Now, equipped with the knowledge to tackle the waste problem, the students and the college’s nature club ‘Eco Local Action’ (ELA) will organise an exhibition to spread awareness about the same on July 27.
On June 5, following the United Nations’ theme for the year ‘Beat Plastic Pollution’, the students of the teachers’ training college went to over 300 households and shops in the area to spread their knowledge about the cons of plastic accumulation.
“The students, in association with ELA, were divided into five groups,” said Rajini G, nature club in-charge. “Along with visiting these houses, we distributed saplings and planted it in respective compounds. We asked the people to gather plastic waste separately.”
Three weeks later, the students visited the households to collect the gathered waste. “Some households had collected the waste just as we asked them to,” said Rajini. “However, some thought the students were not serious about the initiative. We went back to those people. On the other hand, there was an enthusiastic few who brought the collected waste to the college.”
After the waste was collected, it was segregated into recyclable and non-recyclable, and sold to two agencies. “There is no adequate mechanism here to tackle the waste problem,” the teacher-in-charge says. “To collect the waste, one has to give money to the Kerala Suchitwa Mission (KSM) which is quite inconvenient.

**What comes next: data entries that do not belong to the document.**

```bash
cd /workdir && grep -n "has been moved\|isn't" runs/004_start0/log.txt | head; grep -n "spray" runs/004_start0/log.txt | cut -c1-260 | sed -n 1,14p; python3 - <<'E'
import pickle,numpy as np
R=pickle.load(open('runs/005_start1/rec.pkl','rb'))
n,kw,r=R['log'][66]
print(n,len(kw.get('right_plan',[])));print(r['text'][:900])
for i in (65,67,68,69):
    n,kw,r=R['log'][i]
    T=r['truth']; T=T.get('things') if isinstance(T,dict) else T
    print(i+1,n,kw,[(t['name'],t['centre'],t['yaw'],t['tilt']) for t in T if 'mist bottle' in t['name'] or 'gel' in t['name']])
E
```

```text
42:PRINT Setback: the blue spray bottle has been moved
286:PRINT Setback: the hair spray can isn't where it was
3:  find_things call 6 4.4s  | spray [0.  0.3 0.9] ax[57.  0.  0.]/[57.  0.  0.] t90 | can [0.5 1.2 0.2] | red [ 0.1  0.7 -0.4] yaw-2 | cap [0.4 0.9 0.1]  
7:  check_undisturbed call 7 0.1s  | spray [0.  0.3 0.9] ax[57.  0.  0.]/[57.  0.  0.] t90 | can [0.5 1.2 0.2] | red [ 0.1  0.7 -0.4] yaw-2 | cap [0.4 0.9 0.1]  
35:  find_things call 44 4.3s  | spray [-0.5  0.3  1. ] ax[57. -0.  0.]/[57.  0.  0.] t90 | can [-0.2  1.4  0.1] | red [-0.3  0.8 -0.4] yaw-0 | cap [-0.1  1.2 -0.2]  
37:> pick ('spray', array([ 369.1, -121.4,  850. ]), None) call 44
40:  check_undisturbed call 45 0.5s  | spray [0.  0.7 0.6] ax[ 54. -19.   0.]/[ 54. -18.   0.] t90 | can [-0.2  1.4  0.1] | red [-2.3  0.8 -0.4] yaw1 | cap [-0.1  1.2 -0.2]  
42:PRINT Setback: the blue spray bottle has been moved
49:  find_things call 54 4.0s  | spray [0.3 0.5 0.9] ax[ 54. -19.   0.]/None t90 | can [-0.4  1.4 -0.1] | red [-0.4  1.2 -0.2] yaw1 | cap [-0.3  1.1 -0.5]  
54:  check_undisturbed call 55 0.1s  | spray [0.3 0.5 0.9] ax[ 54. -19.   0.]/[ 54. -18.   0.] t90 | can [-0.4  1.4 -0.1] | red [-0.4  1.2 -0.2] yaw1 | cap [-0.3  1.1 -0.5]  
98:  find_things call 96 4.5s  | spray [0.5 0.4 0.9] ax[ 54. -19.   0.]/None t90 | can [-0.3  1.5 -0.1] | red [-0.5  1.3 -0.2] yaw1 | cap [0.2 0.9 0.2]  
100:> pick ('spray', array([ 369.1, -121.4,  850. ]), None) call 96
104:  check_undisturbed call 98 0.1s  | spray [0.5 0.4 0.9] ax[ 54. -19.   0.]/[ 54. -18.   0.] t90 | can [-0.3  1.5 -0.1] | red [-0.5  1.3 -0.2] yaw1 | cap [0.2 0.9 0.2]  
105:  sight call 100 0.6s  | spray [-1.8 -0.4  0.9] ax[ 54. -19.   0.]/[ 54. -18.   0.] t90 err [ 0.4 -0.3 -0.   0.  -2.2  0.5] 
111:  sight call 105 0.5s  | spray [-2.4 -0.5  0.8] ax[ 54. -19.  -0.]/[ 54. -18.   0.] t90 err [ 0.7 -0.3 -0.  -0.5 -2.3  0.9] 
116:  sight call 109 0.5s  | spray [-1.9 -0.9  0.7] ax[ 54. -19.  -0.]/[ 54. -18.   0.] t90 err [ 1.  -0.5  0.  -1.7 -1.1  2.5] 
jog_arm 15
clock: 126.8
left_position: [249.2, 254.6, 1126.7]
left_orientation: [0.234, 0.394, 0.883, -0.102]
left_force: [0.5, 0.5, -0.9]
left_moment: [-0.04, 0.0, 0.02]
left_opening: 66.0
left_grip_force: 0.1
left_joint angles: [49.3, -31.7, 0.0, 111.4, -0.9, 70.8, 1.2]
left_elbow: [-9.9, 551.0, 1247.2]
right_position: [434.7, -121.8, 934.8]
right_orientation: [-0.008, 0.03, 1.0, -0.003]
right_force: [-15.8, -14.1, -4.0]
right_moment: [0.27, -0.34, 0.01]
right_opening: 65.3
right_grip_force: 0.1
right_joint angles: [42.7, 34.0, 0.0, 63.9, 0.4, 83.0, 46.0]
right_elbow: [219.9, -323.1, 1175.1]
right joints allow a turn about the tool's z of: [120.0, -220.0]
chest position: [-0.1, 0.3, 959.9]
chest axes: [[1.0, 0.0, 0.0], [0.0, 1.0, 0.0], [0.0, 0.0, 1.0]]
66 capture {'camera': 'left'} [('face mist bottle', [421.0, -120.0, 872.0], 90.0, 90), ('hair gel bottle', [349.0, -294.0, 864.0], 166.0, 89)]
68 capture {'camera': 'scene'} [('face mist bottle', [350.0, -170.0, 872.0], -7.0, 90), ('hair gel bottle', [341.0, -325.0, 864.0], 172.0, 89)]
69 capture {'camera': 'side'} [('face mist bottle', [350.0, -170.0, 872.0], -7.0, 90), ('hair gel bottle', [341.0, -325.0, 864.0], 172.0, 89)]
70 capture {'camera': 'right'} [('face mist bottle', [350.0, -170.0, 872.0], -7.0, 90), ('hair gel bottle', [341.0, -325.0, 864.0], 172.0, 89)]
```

So the money we got from selling waste was donated to KSM to develop necessary arrangements.”
The initiative, known as the ELA model of elimination of plastic, was led by teachers Rajini and Jyothi K R and students Vinu Sreedhar, Albin Babu, Arun Ajay and others. According to Rajini, the initiative was developed in such a way that panchayats can also adopt it.
The ultimate aim of the initiative is to bring about a plastic-free culture. “It is not an easy task,” she said. “That is how we realised if anyone can spark of change, it is us because these students will be teaching the future citizens of the country in no time.”